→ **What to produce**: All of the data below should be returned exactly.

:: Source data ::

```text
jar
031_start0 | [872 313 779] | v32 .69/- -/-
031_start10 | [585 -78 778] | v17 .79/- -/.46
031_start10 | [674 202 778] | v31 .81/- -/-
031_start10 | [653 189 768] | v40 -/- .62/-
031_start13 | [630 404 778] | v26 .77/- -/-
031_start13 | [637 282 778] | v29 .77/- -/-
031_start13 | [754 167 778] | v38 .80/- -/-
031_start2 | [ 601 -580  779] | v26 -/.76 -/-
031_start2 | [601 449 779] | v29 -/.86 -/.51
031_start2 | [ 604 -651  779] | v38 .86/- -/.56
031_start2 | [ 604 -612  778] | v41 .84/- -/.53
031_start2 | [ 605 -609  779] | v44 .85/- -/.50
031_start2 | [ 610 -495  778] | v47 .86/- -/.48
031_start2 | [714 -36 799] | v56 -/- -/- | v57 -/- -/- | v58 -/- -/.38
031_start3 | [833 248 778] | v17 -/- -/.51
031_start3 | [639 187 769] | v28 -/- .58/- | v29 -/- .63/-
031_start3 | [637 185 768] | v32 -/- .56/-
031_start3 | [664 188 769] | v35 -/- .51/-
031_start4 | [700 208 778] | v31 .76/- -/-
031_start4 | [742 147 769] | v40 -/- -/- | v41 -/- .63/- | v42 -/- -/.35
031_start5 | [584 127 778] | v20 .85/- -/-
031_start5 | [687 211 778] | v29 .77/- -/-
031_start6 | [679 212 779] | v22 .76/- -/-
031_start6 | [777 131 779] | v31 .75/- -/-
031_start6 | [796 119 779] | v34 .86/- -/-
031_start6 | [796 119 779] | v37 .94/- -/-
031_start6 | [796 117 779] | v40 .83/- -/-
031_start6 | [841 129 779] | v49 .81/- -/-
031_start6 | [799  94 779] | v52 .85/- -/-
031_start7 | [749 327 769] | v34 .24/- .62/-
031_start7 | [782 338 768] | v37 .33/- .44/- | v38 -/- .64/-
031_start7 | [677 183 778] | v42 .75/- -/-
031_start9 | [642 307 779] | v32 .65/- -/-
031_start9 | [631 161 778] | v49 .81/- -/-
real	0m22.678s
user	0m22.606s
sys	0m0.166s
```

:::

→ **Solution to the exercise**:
```text
jar
031_start0 | [872 313 779] | v32 .69/- -/-
031_start10 | [585 -78 778] | v17 .79/- -/.46
031_start10 | [674 202 778] | v31 .81/- -/-
031_start10 | [653 189 768] | v40 -/- .62/-
031_start13 | [630 404 778] | v26 .77/- -/-
031_start13 | [637 282 778] | v29 .77/- -/-
031_start13 | [754 167 778] | v38 .80/- -/-
031_start2 | [ 601 -580  779] | v26 -/.76 -/-
031_start2 | [601 449 779] | v29 -/.86 -/.51
031_start2 | [ 604 -651  779] | v38 .86/- -/.56
031_start2 | [ 604 -612  778] | v41 .84/- -/.53
031_start2 | [ 605 -609  779] | v44 .85/- -/.50
031_start2 | [ 610 -495  778] | v47 .86/- -/.48
031_start2 | [714 -36 799] | v56 -/- -/- | v57 -/- -/- | v58 -/- -/.38
031_start3 | [833 248 778] | v17 -/- -/.51
031_start3 | [639 187 769] | v28 -/- .58/- | v29 -/- .63/-
031_start3 | [637 185 768] | v32 -/- .56/-
031_start3 | [664 188 769] | v35 -/- .51/-
031_start4 | [700 208 778] | v31 .76/- -/-
031_start4 | [742 147 769] | v40 -/- -/- | v41 -/- .63/- | v42 -/- -/.35
031_start5 | [584 127 778] | v20 .85/- -/-
031_start5 | [687 211 778] | v29 .77/- -/-
031_start6 | [679 212 779] | v22 .76/- -/-
031_start6 | [777 131 779] | v31 .75/- -/-
031_start6 | [796 119 779] | v34 .86/- -/-
031_start6 | [796 119 779] | v37 .94/- -/-
031_start6 | [796 117 779] | v40 .83/- -/-
031_start6 | [841 129 779] | v49 .81/- -/-
031_start6 | [799  94 779] | v52 .85/- -/-
031_start7 | [749 327 769] | v34 .24/- .62/-
031_start7 | [782 338 768] | v37 .33/- .44/- | v38 -/- .64/-
031_start7 | [677 183 778] | v42 .75/- -/-
031_start9 | [642 307 779] | v32 .65/- -/-
031_start9 | [631 161 778] | v49 .81/- -/-
real	0m22.678s
user	0m22.606s
sys	0m0.166s
```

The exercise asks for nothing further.